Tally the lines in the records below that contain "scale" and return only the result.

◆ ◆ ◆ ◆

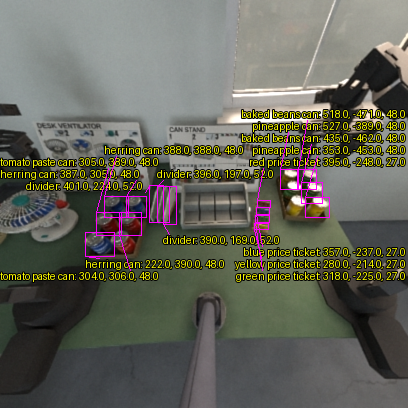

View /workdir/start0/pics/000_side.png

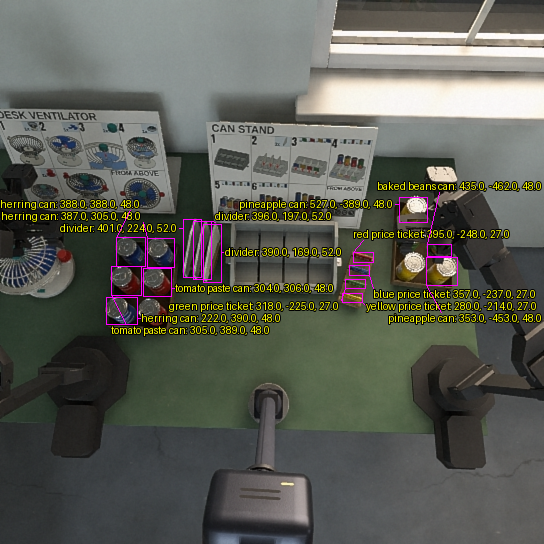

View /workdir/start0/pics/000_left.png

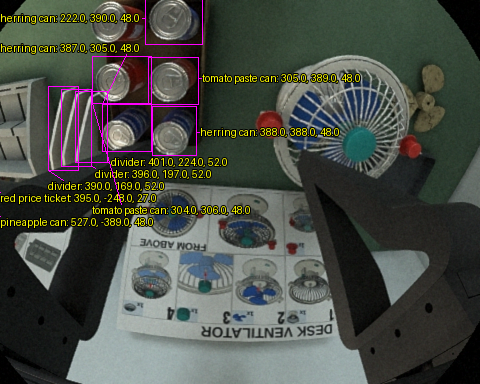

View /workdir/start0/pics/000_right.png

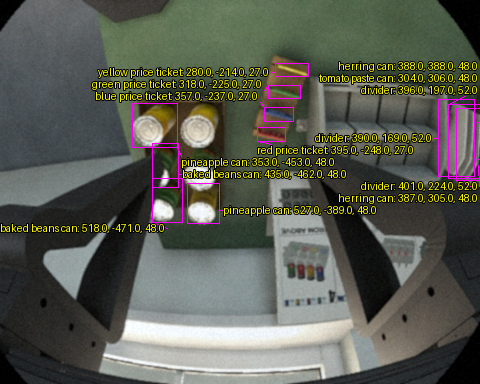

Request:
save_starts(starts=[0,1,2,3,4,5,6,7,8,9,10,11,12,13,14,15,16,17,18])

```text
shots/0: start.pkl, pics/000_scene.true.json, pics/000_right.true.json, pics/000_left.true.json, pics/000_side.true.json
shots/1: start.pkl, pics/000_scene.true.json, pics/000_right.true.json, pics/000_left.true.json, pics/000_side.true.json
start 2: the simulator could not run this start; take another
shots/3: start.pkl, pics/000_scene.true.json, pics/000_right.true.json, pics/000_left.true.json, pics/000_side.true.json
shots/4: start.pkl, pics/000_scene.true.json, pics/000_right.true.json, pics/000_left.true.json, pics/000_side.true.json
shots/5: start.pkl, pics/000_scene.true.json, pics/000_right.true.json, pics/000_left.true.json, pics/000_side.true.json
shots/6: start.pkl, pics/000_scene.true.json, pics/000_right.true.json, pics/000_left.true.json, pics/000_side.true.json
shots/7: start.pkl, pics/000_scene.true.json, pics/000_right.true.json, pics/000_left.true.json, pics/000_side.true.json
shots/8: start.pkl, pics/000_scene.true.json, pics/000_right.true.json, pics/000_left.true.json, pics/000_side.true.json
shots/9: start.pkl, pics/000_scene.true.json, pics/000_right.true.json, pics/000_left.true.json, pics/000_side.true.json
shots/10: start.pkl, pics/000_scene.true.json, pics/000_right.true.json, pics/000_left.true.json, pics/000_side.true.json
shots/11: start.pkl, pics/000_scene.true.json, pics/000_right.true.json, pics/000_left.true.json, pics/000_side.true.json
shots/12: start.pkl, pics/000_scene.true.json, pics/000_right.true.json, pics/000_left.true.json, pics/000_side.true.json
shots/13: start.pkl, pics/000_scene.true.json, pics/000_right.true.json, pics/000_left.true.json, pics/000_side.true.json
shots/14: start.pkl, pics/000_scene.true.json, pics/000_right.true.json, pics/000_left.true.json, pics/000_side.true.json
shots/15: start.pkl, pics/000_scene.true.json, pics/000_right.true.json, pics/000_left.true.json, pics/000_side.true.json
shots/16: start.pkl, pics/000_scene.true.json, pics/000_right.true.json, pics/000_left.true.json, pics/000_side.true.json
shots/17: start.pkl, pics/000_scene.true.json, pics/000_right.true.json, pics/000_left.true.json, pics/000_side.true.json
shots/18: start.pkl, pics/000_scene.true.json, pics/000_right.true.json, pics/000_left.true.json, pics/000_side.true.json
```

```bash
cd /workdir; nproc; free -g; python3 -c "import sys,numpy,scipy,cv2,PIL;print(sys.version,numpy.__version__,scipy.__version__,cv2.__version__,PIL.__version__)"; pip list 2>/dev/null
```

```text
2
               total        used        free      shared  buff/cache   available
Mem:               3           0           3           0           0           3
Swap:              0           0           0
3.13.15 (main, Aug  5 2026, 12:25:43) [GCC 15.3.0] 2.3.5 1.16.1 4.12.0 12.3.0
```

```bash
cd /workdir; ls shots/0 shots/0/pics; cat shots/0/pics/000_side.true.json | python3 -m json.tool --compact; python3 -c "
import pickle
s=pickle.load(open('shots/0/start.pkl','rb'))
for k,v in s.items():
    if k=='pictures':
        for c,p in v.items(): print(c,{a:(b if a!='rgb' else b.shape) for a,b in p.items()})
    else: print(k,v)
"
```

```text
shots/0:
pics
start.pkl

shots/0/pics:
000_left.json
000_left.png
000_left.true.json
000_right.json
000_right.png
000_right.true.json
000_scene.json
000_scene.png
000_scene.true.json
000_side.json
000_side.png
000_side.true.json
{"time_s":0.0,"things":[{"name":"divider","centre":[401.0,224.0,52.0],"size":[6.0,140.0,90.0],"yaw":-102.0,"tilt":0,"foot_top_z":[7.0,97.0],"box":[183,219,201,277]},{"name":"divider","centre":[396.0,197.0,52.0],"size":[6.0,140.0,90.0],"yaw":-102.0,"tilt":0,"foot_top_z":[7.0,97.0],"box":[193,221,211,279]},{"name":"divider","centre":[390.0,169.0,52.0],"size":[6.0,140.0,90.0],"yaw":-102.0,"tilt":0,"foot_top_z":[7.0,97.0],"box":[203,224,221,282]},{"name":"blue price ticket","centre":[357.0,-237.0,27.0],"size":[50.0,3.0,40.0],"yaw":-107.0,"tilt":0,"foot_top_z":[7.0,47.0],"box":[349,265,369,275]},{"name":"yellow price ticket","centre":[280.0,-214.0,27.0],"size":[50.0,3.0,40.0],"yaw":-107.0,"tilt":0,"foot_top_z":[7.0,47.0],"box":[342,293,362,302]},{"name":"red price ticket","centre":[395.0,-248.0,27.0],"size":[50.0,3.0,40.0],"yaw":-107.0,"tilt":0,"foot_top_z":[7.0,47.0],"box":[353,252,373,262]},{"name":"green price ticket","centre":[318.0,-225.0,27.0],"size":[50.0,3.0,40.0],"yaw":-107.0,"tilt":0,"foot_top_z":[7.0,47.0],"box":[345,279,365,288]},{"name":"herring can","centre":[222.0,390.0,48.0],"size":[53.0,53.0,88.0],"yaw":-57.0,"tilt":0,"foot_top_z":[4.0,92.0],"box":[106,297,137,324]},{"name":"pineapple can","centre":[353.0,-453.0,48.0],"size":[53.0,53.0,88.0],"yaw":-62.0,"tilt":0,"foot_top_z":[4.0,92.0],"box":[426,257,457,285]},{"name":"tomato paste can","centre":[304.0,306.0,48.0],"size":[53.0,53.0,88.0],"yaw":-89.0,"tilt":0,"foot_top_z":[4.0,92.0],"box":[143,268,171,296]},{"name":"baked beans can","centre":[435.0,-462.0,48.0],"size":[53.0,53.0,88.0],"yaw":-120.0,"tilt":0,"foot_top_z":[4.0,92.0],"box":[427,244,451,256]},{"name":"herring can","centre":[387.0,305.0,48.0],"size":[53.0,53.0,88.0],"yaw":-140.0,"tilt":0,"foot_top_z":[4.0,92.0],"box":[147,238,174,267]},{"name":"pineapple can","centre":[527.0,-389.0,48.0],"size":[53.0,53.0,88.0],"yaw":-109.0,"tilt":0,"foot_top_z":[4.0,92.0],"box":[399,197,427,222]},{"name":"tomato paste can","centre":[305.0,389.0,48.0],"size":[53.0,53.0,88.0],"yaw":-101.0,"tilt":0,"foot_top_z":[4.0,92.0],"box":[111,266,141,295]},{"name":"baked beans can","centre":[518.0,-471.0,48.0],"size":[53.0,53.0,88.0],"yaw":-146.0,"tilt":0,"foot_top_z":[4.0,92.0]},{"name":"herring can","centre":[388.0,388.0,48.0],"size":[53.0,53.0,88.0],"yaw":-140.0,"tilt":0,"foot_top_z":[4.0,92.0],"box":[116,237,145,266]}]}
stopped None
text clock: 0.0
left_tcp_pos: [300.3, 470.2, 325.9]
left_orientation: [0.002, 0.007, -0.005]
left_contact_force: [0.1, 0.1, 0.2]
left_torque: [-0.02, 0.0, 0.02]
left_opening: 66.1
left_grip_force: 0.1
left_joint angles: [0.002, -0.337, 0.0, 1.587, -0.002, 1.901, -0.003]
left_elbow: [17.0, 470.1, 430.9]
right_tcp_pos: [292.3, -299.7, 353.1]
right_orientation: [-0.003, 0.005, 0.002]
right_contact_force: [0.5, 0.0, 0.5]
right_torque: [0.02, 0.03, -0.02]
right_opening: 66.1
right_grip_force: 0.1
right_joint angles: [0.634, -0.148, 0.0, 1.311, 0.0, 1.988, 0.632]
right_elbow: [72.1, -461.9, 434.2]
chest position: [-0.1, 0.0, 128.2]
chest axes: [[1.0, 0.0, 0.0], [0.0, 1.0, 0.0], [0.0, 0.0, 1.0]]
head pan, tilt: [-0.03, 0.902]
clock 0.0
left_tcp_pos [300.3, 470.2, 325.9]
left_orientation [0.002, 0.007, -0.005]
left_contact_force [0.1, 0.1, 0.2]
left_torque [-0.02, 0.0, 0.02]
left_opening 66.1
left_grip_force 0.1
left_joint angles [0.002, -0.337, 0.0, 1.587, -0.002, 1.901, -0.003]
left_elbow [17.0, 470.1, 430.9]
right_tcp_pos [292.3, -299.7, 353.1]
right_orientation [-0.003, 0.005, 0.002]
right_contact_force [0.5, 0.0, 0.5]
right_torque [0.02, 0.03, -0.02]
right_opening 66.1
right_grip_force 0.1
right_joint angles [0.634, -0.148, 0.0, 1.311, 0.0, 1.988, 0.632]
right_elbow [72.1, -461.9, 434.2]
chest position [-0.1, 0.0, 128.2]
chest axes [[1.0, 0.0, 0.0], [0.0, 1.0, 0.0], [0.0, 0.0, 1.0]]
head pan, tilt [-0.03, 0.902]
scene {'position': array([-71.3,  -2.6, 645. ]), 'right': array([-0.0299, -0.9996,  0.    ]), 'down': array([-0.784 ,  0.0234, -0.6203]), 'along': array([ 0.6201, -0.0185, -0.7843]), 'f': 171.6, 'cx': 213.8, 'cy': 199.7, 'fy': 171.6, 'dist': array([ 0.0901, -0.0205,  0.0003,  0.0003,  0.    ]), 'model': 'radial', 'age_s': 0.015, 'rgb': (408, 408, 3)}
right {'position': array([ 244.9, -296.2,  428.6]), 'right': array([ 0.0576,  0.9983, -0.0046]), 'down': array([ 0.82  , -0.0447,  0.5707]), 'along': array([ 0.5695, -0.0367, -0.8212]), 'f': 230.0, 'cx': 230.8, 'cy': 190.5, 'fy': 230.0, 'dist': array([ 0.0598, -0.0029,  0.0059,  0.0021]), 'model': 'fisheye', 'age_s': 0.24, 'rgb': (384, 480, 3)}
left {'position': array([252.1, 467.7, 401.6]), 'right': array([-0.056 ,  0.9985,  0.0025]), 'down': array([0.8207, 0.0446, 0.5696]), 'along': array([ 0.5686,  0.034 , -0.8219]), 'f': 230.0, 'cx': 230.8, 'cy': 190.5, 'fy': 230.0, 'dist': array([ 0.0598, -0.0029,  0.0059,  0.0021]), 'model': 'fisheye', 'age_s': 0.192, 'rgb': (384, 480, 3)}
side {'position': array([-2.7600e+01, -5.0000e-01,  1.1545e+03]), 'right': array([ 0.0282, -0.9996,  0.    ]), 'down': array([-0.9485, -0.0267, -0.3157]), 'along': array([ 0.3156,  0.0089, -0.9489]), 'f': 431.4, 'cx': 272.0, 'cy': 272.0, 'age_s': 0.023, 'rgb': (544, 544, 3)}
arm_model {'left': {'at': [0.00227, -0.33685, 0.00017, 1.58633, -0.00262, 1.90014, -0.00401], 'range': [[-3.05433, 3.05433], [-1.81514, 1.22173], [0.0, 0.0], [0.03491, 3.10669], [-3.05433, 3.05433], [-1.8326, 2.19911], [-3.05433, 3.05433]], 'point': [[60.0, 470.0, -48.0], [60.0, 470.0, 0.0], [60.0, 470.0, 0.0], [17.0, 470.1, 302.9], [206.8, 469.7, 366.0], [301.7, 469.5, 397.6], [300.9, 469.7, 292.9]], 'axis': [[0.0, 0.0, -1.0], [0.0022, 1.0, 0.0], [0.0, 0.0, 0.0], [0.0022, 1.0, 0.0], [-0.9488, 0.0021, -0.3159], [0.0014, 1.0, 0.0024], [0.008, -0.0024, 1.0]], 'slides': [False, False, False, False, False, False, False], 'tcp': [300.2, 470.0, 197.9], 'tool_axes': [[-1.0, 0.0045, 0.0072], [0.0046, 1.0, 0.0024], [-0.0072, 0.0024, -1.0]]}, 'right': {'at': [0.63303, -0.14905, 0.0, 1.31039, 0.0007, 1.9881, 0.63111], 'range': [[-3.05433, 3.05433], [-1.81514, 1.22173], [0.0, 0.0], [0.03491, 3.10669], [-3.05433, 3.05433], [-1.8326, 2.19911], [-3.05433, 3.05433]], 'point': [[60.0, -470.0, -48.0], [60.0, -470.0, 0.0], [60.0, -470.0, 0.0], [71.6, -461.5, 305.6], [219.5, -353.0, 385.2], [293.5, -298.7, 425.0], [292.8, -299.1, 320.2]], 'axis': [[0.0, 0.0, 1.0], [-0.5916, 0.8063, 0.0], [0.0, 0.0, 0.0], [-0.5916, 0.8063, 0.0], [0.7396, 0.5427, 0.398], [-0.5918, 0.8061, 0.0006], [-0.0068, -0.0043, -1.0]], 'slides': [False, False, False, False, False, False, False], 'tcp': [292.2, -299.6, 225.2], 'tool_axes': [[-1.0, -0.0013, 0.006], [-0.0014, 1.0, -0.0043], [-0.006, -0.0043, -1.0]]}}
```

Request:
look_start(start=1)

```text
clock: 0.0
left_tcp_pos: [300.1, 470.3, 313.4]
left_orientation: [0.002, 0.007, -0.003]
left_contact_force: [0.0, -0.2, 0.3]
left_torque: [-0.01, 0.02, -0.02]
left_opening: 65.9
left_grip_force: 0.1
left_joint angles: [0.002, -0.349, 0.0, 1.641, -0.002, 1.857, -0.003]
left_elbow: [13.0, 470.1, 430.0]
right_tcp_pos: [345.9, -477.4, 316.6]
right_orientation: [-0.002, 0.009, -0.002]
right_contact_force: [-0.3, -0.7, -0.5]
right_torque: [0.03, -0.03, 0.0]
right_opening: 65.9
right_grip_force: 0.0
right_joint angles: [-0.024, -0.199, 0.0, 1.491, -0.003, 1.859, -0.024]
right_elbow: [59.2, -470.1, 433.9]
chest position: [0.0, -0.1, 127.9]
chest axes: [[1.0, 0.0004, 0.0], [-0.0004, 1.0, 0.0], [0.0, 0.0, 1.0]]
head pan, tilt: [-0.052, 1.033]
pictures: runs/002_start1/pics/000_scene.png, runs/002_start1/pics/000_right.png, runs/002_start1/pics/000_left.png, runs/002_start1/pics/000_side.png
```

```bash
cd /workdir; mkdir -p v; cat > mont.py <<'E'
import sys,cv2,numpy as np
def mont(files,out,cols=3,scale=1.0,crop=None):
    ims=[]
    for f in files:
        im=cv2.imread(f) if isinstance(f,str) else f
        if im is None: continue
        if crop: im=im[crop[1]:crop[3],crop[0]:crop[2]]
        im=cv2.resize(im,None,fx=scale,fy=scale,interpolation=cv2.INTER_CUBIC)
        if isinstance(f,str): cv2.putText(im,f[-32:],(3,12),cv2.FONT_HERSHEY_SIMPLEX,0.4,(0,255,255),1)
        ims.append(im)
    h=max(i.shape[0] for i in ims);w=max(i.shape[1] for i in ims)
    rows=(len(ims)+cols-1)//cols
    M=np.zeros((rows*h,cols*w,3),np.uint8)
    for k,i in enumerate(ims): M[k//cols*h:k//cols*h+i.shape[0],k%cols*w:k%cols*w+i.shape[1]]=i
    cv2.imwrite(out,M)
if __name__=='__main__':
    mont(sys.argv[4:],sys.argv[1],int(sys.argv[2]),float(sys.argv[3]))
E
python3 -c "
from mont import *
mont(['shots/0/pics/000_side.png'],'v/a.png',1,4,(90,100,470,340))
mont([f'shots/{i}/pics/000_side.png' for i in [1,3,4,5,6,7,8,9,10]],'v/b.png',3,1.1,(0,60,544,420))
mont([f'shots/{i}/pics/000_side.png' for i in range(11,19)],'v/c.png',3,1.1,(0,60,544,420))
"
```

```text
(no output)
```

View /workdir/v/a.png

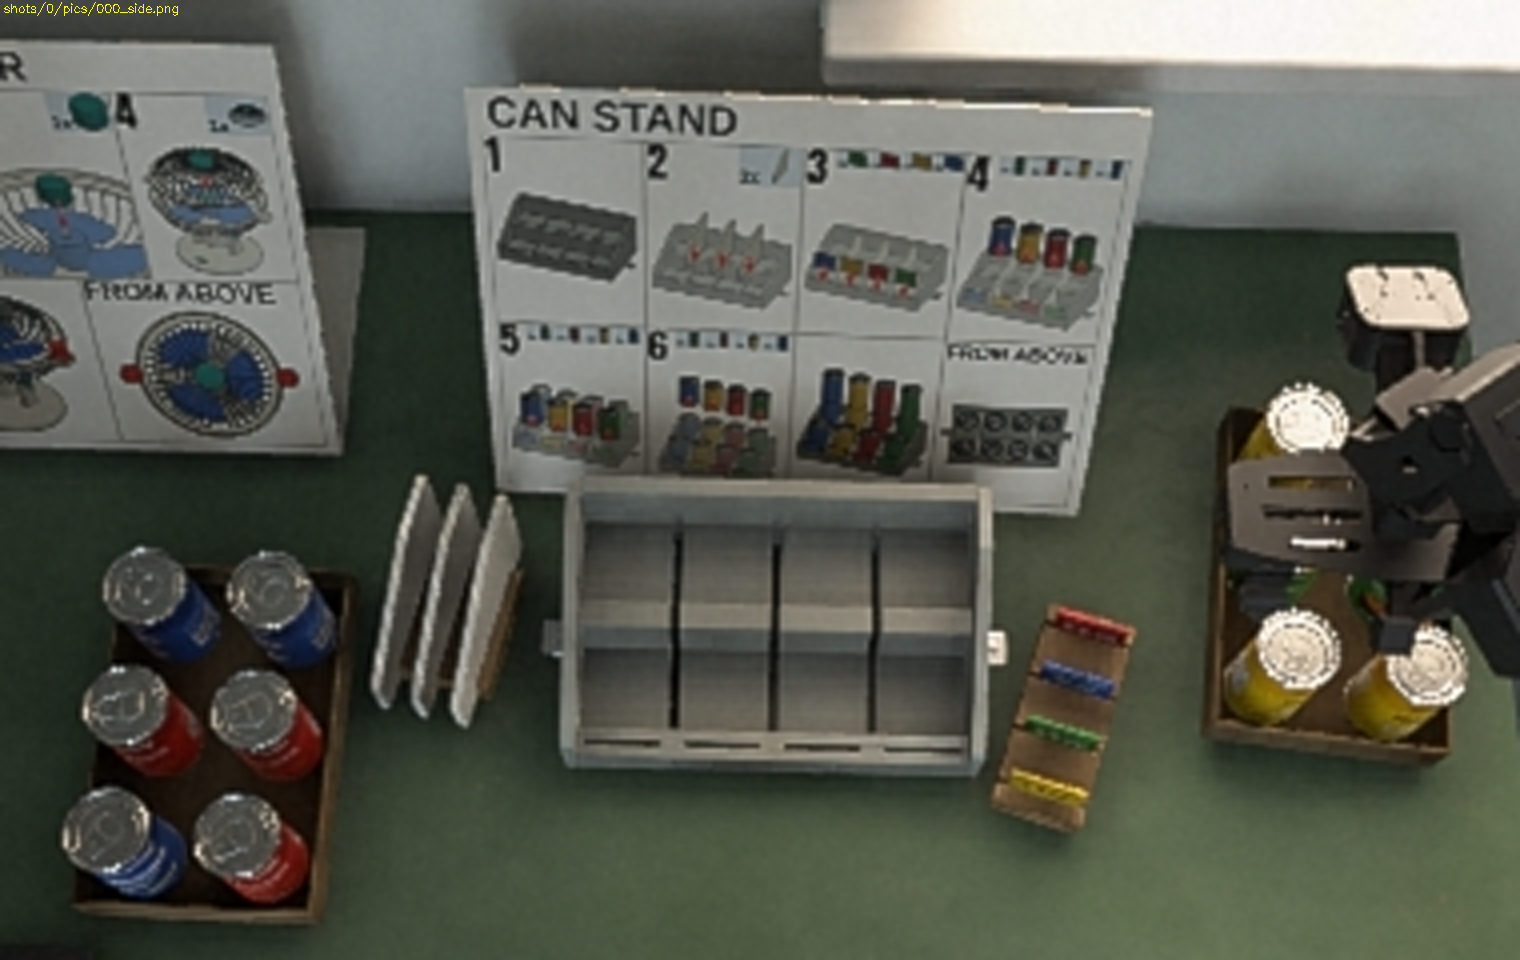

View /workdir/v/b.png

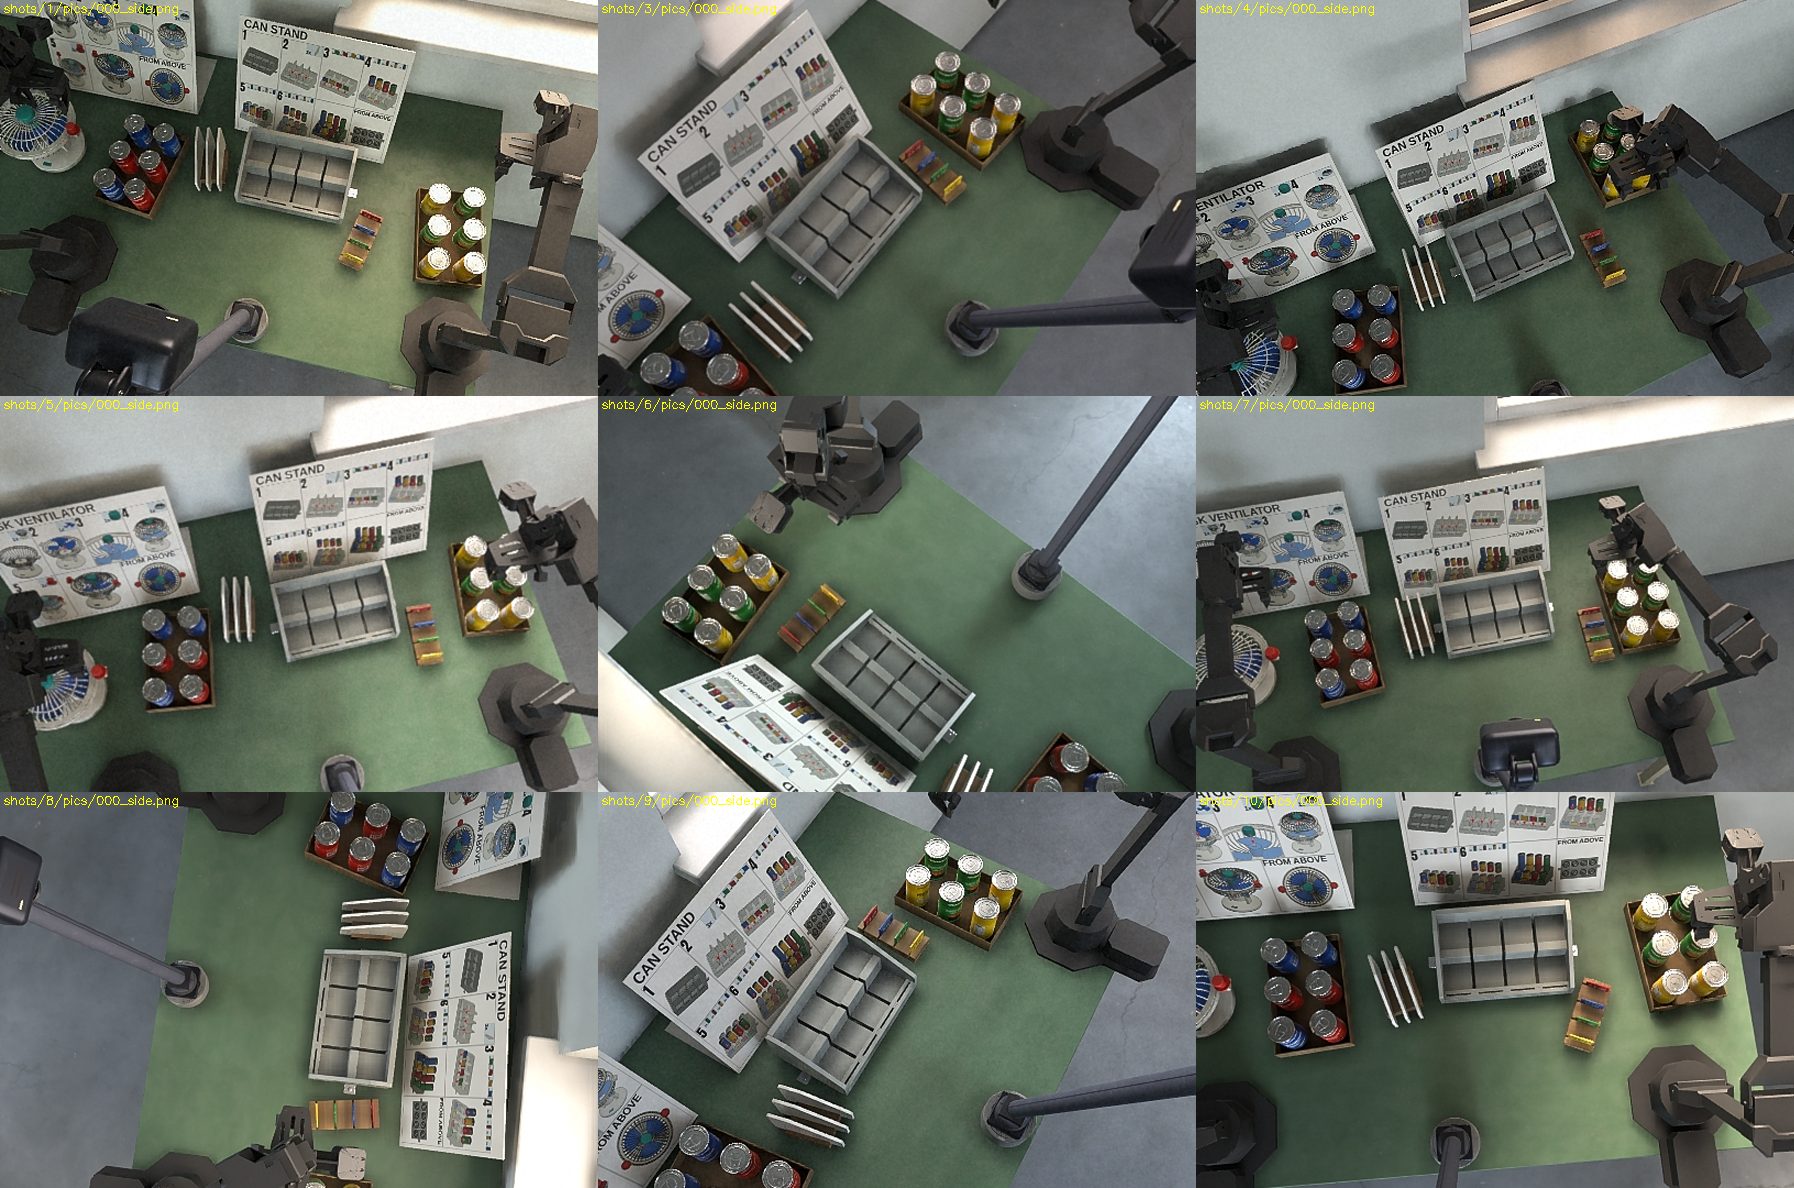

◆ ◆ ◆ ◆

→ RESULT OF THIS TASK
2